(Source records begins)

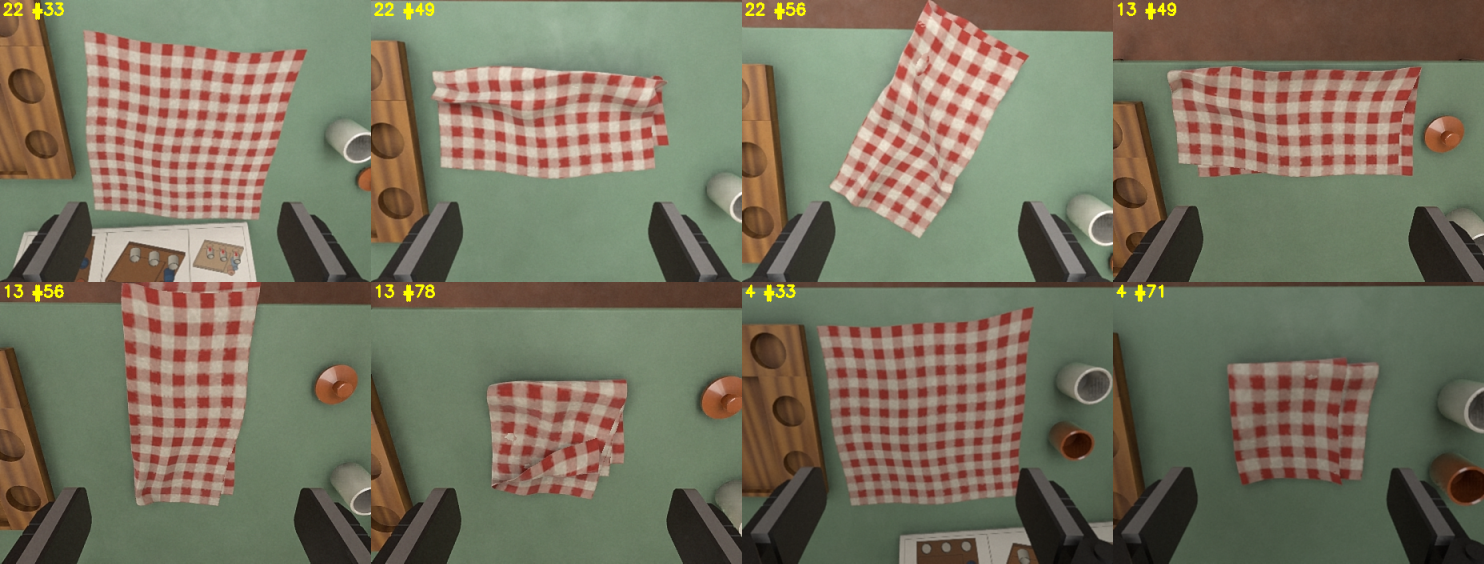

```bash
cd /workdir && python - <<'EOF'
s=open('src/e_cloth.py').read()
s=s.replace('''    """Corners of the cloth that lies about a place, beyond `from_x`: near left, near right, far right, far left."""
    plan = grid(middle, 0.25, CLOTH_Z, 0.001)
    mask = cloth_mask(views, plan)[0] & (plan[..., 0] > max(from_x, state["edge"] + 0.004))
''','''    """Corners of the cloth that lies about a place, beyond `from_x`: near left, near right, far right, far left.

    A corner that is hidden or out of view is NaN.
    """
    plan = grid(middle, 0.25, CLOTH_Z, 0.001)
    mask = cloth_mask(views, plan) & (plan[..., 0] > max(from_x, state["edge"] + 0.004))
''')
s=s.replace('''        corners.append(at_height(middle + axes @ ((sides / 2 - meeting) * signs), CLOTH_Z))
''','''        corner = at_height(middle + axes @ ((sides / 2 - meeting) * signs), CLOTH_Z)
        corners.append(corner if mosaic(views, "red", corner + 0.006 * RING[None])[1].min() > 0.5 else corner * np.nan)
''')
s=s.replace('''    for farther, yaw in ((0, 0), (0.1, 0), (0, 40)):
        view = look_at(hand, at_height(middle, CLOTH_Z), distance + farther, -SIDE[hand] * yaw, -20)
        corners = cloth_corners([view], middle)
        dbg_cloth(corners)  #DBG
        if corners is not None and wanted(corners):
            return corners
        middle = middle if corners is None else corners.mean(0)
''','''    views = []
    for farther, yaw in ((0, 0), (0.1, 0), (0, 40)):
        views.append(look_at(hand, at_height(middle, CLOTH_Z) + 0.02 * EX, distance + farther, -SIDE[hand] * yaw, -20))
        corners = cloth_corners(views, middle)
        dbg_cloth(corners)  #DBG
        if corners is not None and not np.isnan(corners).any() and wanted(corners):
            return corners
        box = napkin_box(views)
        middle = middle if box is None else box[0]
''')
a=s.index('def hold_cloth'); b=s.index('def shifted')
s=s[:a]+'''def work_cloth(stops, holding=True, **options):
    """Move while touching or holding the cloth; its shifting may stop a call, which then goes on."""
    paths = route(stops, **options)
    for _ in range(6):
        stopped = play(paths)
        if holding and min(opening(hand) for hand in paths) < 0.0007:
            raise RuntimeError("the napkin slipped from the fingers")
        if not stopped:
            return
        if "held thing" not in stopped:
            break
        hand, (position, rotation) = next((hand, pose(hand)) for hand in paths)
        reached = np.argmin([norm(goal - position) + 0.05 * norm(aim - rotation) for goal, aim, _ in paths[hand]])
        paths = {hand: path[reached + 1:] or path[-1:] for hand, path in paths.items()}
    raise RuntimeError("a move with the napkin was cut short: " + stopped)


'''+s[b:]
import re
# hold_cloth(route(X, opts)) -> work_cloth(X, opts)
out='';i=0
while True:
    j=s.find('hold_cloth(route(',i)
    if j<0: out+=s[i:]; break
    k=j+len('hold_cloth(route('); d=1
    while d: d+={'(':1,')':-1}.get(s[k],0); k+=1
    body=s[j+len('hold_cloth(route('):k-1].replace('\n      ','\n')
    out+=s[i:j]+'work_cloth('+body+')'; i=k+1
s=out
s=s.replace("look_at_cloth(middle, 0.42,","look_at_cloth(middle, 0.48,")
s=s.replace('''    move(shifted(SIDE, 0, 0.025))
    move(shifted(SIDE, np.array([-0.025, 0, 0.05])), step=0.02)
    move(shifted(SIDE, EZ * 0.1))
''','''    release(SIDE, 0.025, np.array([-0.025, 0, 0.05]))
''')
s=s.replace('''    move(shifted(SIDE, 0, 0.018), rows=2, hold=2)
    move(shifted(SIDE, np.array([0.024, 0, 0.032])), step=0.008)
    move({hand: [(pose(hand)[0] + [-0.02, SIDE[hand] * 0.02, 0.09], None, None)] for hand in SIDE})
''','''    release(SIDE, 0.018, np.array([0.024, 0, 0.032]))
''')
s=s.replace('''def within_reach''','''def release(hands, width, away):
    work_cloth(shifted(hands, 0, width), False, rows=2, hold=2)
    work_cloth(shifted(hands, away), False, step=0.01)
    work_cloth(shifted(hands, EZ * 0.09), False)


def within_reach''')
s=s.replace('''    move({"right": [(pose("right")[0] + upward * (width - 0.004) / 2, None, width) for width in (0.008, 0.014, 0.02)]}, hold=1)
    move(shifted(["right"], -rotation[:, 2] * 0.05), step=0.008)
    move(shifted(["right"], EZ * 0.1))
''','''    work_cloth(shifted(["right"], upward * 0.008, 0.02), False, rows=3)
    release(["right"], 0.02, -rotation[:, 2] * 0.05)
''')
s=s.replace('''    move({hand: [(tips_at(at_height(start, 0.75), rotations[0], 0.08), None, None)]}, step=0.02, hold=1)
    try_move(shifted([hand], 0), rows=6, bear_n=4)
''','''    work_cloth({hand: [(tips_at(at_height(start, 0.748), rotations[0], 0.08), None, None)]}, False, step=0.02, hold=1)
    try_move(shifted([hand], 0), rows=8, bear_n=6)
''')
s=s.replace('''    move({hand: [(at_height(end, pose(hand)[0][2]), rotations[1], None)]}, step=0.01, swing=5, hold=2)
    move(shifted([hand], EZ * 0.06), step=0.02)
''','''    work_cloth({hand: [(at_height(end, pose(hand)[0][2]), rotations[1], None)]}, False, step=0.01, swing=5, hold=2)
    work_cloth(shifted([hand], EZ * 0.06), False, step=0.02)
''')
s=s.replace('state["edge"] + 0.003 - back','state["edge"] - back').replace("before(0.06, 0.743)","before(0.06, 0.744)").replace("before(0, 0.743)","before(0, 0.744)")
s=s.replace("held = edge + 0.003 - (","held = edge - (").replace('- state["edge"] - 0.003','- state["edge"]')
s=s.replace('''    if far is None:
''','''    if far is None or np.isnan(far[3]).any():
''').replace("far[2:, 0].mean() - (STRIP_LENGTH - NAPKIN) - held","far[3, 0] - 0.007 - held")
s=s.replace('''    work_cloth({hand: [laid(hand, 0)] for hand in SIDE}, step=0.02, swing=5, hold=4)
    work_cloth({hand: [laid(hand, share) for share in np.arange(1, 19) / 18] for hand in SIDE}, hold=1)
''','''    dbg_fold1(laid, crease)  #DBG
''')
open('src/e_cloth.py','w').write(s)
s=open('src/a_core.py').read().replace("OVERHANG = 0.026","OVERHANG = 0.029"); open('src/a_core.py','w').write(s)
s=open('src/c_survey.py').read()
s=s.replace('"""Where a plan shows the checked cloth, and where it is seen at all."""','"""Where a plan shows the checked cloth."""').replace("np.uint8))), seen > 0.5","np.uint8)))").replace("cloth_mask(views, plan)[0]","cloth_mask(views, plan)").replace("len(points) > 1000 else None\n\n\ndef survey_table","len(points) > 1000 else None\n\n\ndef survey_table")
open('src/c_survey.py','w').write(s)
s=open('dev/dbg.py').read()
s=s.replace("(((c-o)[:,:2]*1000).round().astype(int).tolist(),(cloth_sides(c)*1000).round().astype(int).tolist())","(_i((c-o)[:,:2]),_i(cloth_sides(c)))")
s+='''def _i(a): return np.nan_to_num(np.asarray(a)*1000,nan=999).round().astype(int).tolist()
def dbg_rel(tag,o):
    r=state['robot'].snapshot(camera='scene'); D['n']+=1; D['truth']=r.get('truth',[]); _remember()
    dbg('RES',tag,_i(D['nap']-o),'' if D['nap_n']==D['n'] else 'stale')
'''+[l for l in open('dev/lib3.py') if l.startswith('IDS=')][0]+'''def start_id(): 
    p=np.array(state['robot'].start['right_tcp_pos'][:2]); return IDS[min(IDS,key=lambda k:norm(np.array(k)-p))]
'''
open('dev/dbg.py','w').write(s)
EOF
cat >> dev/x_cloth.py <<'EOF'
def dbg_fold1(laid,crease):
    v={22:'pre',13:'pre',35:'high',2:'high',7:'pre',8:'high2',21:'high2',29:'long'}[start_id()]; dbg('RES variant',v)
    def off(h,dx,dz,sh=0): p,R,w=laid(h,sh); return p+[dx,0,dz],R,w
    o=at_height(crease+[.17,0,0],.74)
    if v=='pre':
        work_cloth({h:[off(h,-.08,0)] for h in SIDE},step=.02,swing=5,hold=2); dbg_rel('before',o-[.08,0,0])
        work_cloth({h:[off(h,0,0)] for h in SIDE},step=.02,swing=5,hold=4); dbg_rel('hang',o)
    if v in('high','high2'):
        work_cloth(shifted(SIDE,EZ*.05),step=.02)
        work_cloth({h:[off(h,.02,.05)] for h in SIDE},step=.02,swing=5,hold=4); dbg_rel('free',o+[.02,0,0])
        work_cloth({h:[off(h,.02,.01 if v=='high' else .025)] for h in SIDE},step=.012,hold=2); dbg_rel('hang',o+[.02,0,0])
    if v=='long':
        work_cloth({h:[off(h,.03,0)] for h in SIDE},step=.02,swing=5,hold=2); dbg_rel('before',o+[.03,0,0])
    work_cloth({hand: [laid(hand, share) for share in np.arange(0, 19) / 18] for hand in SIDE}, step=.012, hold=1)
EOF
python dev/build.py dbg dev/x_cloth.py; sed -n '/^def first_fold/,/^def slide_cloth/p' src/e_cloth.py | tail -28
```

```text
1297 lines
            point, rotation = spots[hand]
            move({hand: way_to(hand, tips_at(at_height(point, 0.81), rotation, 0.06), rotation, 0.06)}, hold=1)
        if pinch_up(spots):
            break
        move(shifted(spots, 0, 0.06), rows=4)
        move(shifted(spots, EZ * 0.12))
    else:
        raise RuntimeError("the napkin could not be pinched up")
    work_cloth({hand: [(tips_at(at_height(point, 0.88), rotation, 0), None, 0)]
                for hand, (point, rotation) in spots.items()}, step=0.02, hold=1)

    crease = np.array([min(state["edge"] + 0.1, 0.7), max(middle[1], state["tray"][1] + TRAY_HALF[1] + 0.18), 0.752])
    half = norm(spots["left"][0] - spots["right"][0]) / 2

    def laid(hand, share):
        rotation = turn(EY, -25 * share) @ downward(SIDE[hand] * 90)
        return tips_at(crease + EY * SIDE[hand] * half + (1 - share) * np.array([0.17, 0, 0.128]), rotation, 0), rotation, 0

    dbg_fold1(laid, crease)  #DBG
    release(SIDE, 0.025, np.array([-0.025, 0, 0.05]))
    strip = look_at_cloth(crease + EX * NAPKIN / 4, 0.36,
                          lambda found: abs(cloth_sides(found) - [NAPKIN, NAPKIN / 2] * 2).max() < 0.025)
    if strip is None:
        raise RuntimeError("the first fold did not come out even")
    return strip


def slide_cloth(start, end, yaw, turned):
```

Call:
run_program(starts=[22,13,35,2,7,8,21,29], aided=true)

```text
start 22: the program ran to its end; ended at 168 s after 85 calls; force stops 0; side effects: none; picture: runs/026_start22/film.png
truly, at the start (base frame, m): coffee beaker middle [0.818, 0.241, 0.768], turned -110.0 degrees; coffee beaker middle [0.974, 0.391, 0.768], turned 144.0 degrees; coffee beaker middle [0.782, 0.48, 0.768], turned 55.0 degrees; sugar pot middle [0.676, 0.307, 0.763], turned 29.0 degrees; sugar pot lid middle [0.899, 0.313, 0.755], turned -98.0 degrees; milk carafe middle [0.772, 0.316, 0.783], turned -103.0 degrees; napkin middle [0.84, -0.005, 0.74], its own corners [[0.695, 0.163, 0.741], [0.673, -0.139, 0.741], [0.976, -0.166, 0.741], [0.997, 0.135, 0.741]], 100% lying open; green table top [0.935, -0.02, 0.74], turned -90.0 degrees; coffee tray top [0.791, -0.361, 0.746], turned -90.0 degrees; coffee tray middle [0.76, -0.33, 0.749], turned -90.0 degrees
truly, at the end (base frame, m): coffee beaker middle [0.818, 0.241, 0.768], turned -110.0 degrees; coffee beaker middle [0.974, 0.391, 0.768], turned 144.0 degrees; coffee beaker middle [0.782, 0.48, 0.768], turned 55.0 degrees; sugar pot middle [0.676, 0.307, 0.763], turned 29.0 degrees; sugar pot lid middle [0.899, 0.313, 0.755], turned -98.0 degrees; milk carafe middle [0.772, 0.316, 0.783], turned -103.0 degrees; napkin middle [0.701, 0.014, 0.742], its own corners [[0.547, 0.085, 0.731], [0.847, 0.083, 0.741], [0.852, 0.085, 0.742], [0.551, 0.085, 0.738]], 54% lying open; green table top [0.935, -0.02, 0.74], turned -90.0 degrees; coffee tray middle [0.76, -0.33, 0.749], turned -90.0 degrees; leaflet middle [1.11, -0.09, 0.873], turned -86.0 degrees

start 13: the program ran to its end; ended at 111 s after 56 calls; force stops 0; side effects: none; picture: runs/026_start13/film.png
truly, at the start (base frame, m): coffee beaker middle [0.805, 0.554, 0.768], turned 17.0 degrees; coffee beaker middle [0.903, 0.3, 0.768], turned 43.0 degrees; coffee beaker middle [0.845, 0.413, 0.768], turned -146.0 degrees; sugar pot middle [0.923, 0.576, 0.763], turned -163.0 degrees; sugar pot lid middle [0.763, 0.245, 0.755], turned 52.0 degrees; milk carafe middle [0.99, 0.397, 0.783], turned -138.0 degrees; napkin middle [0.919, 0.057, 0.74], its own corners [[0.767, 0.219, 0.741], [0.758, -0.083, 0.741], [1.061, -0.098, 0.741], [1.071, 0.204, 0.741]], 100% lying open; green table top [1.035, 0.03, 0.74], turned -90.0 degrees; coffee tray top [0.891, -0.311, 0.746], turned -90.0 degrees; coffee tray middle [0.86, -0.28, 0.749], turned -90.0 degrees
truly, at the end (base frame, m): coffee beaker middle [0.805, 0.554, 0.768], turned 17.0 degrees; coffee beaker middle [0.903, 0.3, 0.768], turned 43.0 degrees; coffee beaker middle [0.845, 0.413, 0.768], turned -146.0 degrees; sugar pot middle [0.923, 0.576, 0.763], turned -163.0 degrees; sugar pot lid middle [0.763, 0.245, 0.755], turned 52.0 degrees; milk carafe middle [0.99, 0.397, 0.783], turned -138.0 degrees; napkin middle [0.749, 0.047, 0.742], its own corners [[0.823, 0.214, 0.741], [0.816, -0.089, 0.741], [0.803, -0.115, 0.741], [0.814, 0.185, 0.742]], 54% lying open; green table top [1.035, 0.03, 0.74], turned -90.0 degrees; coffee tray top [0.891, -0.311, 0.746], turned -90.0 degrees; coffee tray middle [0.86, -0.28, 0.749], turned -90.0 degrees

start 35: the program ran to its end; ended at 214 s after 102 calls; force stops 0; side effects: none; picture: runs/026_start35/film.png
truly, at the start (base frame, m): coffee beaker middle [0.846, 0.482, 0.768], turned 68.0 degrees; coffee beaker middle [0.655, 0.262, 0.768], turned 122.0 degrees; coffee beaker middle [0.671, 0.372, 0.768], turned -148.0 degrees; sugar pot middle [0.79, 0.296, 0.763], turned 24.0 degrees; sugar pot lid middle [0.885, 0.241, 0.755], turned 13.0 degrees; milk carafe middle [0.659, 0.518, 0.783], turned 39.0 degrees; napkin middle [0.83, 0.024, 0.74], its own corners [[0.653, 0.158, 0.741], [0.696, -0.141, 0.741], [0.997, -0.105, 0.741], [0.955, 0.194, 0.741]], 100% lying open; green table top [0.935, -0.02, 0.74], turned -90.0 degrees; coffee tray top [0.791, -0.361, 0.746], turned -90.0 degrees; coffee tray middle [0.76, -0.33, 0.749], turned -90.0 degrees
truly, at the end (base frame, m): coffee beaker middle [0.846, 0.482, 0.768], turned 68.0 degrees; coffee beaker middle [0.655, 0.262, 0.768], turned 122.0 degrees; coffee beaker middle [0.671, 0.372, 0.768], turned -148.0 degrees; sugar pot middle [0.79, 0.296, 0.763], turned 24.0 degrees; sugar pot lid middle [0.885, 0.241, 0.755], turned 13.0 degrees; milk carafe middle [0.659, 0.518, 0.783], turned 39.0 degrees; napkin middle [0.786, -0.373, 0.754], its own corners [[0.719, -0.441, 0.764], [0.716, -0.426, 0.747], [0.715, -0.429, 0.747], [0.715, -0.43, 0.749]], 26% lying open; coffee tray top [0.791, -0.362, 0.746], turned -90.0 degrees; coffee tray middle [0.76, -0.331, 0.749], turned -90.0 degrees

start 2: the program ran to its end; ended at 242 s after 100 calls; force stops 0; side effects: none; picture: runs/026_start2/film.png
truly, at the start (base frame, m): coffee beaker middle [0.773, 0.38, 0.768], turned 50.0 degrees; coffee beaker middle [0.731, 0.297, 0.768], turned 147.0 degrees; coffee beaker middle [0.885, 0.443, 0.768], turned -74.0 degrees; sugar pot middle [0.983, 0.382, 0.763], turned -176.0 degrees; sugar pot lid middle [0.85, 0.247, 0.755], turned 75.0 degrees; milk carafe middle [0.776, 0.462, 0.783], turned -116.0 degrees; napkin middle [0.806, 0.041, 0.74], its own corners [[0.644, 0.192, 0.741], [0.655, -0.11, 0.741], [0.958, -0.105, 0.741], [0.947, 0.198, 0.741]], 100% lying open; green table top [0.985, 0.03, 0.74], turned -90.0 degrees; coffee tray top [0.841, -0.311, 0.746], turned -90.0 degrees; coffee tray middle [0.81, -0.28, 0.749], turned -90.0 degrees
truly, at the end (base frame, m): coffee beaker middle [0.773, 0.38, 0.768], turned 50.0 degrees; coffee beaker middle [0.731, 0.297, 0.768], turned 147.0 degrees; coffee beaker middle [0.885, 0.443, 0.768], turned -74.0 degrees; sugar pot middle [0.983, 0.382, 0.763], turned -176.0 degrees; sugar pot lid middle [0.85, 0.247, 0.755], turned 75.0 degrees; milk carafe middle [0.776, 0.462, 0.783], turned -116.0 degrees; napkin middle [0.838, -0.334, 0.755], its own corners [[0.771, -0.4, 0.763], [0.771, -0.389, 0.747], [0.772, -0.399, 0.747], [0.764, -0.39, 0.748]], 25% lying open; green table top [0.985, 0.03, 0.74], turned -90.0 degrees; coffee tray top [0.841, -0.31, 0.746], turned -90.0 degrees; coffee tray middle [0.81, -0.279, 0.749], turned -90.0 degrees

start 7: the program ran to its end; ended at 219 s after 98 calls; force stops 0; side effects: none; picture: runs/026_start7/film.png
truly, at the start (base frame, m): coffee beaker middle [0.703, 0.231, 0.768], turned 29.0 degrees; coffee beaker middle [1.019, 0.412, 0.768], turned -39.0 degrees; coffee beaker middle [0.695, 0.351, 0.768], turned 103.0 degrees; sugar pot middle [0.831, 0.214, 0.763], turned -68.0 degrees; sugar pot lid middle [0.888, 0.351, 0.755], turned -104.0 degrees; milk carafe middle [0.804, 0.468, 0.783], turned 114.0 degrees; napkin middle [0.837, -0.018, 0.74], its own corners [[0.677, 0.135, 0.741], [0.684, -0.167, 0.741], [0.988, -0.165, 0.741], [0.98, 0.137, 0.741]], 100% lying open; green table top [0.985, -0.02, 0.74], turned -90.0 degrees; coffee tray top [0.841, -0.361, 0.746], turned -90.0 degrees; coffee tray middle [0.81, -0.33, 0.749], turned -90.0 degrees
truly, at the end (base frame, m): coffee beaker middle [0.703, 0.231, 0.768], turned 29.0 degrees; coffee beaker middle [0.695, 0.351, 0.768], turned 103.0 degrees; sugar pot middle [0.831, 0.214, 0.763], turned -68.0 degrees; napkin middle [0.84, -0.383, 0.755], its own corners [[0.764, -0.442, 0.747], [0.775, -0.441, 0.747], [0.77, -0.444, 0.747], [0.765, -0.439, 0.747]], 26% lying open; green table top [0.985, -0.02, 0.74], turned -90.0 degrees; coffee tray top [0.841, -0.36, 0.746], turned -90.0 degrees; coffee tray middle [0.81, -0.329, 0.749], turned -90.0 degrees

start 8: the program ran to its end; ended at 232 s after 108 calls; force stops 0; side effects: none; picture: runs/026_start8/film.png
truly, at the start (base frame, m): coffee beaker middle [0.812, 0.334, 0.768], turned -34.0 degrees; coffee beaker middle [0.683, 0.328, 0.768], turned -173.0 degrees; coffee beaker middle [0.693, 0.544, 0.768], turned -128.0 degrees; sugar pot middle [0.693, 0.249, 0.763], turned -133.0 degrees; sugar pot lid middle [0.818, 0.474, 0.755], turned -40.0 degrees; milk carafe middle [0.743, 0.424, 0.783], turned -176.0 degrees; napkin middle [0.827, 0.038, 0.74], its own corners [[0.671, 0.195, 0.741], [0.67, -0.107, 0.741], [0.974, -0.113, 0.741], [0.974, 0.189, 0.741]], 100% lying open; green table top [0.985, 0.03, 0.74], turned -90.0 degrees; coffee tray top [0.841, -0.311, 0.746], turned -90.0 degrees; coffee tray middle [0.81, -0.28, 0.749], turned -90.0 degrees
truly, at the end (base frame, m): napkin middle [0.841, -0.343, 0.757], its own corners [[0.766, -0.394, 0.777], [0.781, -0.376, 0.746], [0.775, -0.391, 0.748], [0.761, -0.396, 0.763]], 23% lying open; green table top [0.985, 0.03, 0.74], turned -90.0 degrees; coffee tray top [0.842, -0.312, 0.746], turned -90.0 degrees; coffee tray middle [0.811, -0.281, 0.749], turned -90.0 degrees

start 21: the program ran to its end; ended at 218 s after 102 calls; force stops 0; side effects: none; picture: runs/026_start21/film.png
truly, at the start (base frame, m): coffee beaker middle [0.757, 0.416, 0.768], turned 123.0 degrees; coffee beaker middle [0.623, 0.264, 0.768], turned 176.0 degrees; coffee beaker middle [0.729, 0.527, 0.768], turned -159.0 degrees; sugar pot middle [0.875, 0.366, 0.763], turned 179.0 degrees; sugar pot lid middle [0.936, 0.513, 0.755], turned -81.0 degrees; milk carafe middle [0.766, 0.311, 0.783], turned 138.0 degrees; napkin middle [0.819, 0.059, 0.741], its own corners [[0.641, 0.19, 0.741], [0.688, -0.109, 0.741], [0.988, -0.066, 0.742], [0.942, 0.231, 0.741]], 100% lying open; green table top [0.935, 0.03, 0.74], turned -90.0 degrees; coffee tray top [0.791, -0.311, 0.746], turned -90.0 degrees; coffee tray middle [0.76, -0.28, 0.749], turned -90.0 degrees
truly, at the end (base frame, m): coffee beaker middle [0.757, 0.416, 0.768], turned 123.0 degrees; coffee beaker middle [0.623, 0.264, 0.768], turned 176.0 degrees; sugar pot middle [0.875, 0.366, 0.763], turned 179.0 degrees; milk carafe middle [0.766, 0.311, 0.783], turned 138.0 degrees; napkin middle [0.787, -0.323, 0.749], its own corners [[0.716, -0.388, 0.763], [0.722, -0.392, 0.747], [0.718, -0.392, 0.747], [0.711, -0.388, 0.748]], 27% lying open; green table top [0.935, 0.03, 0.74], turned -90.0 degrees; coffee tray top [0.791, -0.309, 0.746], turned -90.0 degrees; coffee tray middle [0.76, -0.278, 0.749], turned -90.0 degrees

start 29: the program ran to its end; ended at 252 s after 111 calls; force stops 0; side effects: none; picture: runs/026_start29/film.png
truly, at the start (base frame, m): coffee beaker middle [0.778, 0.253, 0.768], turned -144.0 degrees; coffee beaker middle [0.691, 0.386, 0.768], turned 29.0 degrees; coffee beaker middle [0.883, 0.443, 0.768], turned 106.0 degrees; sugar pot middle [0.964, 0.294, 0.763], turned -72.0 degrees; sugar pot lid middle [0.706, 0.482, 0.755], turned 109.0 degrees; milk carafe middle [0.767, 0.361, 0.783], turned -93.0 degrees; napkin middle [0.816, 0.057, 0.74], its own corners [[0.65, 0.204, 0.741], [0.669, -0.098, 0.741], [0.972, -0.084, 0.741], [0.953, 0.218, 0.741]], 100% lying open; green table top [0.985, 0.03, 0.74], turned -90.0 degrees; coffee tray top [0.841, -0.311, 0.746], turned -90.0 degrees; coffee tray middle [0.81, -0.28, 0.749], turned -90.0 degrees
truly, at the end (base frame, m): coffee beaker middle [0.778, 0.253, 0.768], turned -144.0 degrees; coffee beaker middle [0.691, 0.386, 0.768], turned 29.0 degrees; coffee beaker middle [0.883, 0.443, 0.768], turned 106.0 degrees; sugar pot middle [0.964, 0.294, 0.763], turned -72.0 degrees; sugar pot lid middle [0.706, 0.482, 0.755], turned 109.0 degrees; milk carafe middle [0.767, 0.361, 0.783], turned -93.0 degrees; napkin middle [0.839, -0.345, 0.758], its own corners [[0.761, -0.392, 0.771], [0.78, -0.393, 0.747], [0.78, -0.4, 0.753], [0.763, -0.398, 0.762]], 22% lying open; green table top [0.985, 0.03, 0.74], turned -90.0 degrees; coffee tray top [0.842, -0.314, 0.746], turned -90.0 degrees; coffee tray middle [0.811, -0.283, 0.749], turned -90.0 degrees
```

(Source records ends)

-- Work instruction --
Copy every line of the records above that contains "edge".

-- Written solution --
    mask = cloth_mask(views, plan)[0] & (plan[..., 0] > max(from_x, state["edge"] + 0.004))
    mask = cloth_mask(views, plan) & (plan[..., 0] > max(from_x, state["edge"] + 0.004))
s=s.replace('state["edge"] + 0.003 - back','state["edge"] - back').replace("before(0.06, 0.743)","before(0.06, 0.744)").replace("before(0, 0.743)","before(0, 0.744)")
s=s.replace("held = edge + 0.003 - (","held = edge - (").replace('- state["edge"] - 0.003','- state["edge"]')
    crease = np.array([min(state["edge"] + 0.1, 0.7), max(middle[1], state["tray"][1] + TRAY_HALF[1] + 0.18), 0.752])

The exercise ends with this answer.